Here's The Beef

One Of The Best-Kept Secrets In Local Dining? Try BK's!

By Rebecca Cook

WHILE HELPING WITH Suzanne Myal's book Tucson's Mexican Restaurants, I learned about a little place down on South 12th Avenue called BK's. Myal told me she considered the small taco stand one of the true "finds" of her project, a place with outstanding food and a large neighborhood following that was virtually unknown outside of the confines of the neighborhood.

Myal swore me to secrecy on the subject of BK's until after her book was published, and I honored the solemn oath not to publicly divulge the whereabouts of some of the best carne asada in Tucson.

Chow But the book is out now, so I can tell you about the miraculous world of BK tacos, a place so quintessentially Tucson in all its quirky wonderfulness that you'll find yourself returning again and again--even though the menu consists of but a few items, and most of these featuring a single key ingredient.

At BK's, carne asada reigns supreme.

Oh, sure, a vegetarian can get by on a quesadilla or two, but for the most part BK's is a beef lover's paradise. The biggest dilemma any would-be diner must resolve is whether to nibble on a carne asada taco, or cheese it up a bit with a caramelo--basically a quesadilla with a generous handful of carne asada thrown in for good measure.

In meeting his customers' demand for carne asada, owner Bennie Galaz reportedly runs through no less than 3,000 pounds of rib-eye steak every month. This translates into a lot of tacos.

Originally, BK's was not much more than a hot-dog cart specializing in a Sonoran version of this popular ballpark food. Even though asada seems to be the name of the game now, the hot-dog cart is still operating at the front of this modest establishment, providing customers with a viable alternative if they've hit their max on asada and quesadillas.

Here's the routine at BK's:

Proceeding through the covered patio, you'll notice a central window with the BK menu located directly above it. It's here that you place your order and determine if you'd like to wash down your meal with either a Mexican or domestic soda. The difference between the two appears to be a matter of containers, with the south-of-the-border variety coming in bottles while the U.S. version arrives in the more familiar can.

You'll receive a double receipt (one yellow, one white) with your order printed on it, and, depending on your request, you'll either amble up to the hot dog cart (have the yellow receipt at the ready) or stroll back to the carne asada wagon (white receipt, por favor).

If you're not taking your food to go, this would be a good time to select a suitable table. Like so much else at BK's, the picnic tables are one-of-a-kind. Handmade by Galaz himself (he's apparently as awesome a welder as he is an asada chef), these tables are made of stainless steel, which is cooled down in the hot weather by an idiosyncratic mist system that, in some places, can leave you wishing for an umbrella.

When your food is ready, you'll be called by name.
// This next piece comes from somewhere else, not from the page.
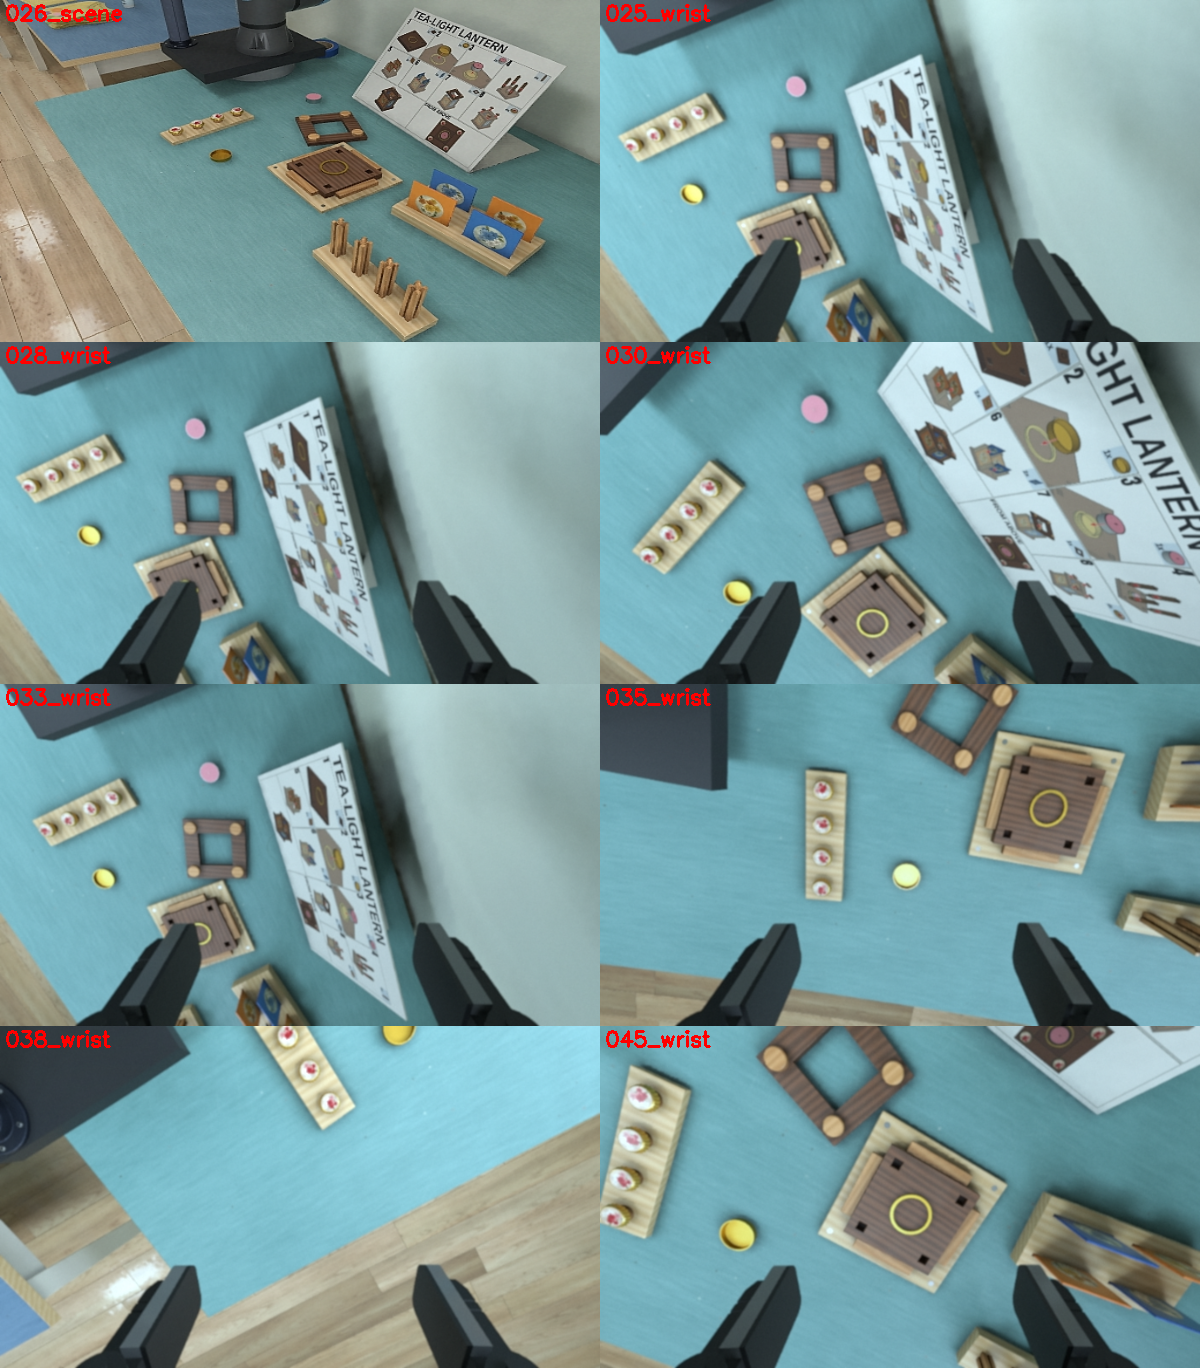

The hot dogs ($1.75) are unbelievably good. Grilled franks are wrapped in a crispy strip of bacon and dropped into a specially made bun boat topped with freshly chopped tomatoes and onions, and a colorful striping of ketchup, mustard, mayonnaise and a green chile salsa that, depending on the mood of the cook that day, can set your mouth on fire.

If certain major-league ball clubs are concerned about dwindling numbers, they ought to consider introducing BK's hot dogs into the lineup. Regardless of the win-loss record, they'd pack 'em in on the promise of these wonderful weenies alone.

Meanwhile, back at the asada wagon, life is looking good indeed. One of the many nice touches is a fresh and colorful salsa bar featuring slices of

lime, pickled red onions, shredded lettuce and cabbage, sliced cucumbers, salsa fresca, guacamole and at least three other salsa variants ranging from mildly piquant to a searing 911 intensity.

The quesadillas ($1.25) and caramelos ($1.75) are made with flapjack-sized corn tortillas and asadero cheese, the creamy white Mexican cheese that most closely resembles Monterey Jack. Tacos ($1.50), made with the same corn tortillas, are rolled and jam-packed with carne asada--tender, juicy strips of steak subtly marinated with a little lime juice and flawlessly grilled to perfection.

It may not be fancy, but it's extraordinarily good.

Given the cut-rate prices, it probably won't shock anyone to learn that BK's is extremely popular with families. It isn't unusual, especially on the weekends, to see the entire clan, including grandma, grandpa and all the kids, pile out of the car in a rush to line up for the BK grill.

Mexican music dances on the breeze at BK's, along with the enticing scent of carne asada in the making, lots of laughter and a delightful mingling of Spanish and English voices.